Где тот, кто пыль смахнёт с обличья,
врата кто в вечноcть раздвигает?
Нас снова явит?

И покличет,
в слов зеркале себя узнает?

Бешенство

                …какая-то особь искусила пса.
                Лина Костенко. Записки украинского самашедшего.

Серый мой брат, будь же ты осторожней,
зря не пятнай снег подушками лап.
Люди кусаются, добрые - тоже.
Иммунитет против бешенства слаб.

Слух бередит пандемия заразы
лаборатории пробы на гнев.
Мир устремился в неистовства фазу.
Бешенство рака, проказы страшней.

Прёт напролом ошалевший от власти,
будто объелся с утра белены.
Бойся избранников – нашей напасти:
рты в дикой пене, в потоках слюны.

СМИ и банкиры, вампиры-гурманы,
пёсьей вам крови, иначе – не жизнь!
Серый мой брат, не поддайся обману,
рук, что лакают тебя, не лижи.

Генные шалости гложут души,
злоба, всплески вселенской вражды.
Я был взбесившимся тоже укушен.
Серый мой брат, ты на шаг отойди.


1 – Иван Гонта – предводитель народно-освободительного гайдамацкого восстания 1768 – 1769 г. г. на Правобережной Украине против польского засилья.

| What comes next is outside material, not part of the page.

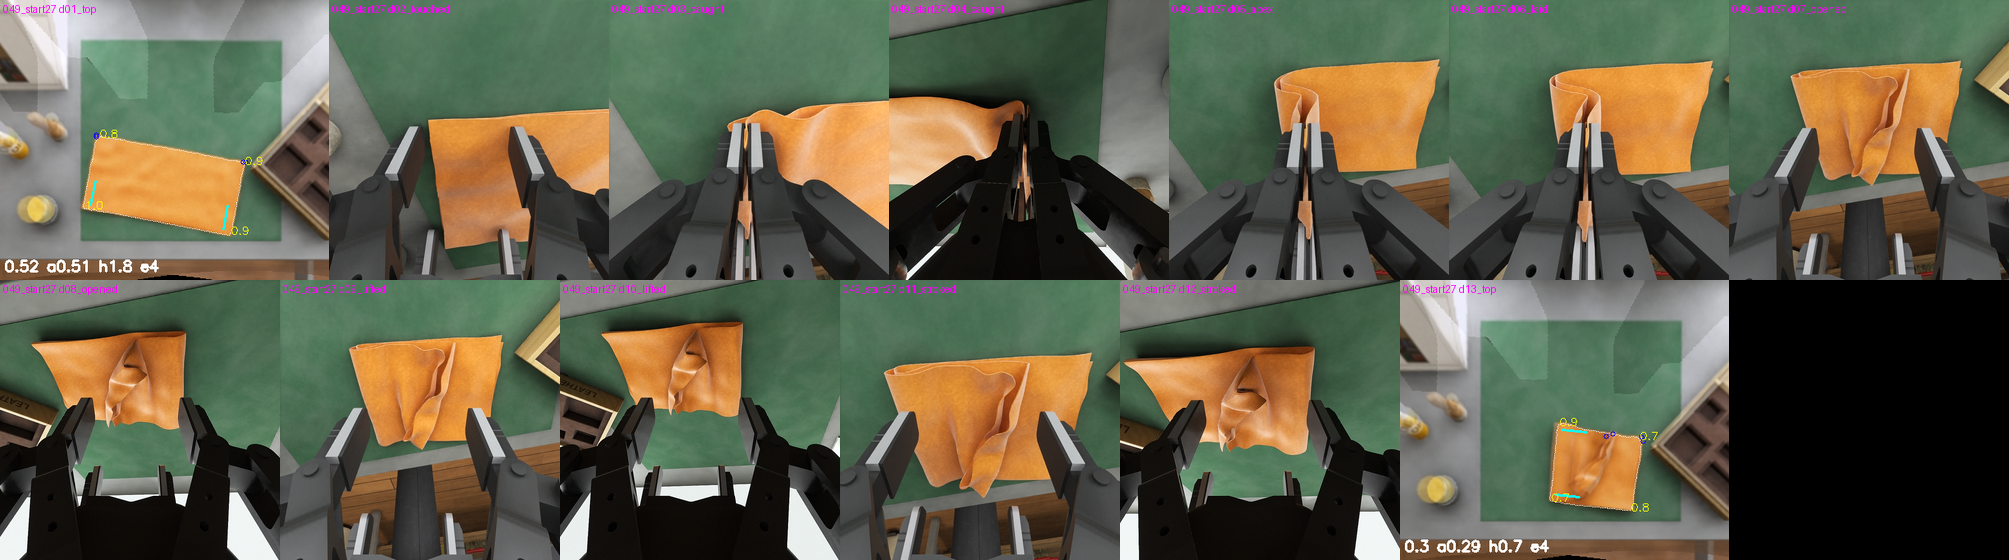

Иван Гонта (?  - 1768) - сотник надворных казаков польских магнатов Потоцких (с. 1757), из крепостных крестьян села Розсишки,входивших в состав Уманского имения Потоцких, участник движения гайдамаков, один из руководителей Колиивщины(1768). Российский полковник Гурьев, якобы обещая восставшим поддержку русских войск, коварно захватил Железняка и Гонту. Гонта был выдан полякам и был осужден особым церковным трибуналом, который состоял из трех монахов и ксендза. После десятидневной пытки Гонте был вынесен смертный приговор. Наказание должно было длиться на протяжении двух недель и сопровождаться ужасной пыткой, отрыванием кожи кусками, четвертованием и вырыванием сердца. Останки Гонты должны были выставить в 14 городах Правобережной Украины. На третий день казни коронный гетман Ксаверий Браницкий приказал отрубить голову Гонте, который с чрезвычайным мужеством выдержал пытки. После этого приговор выполнялся над трупом.
Воспет Т. Г. Шевченко в поэме «Гайдамаки». Википедия.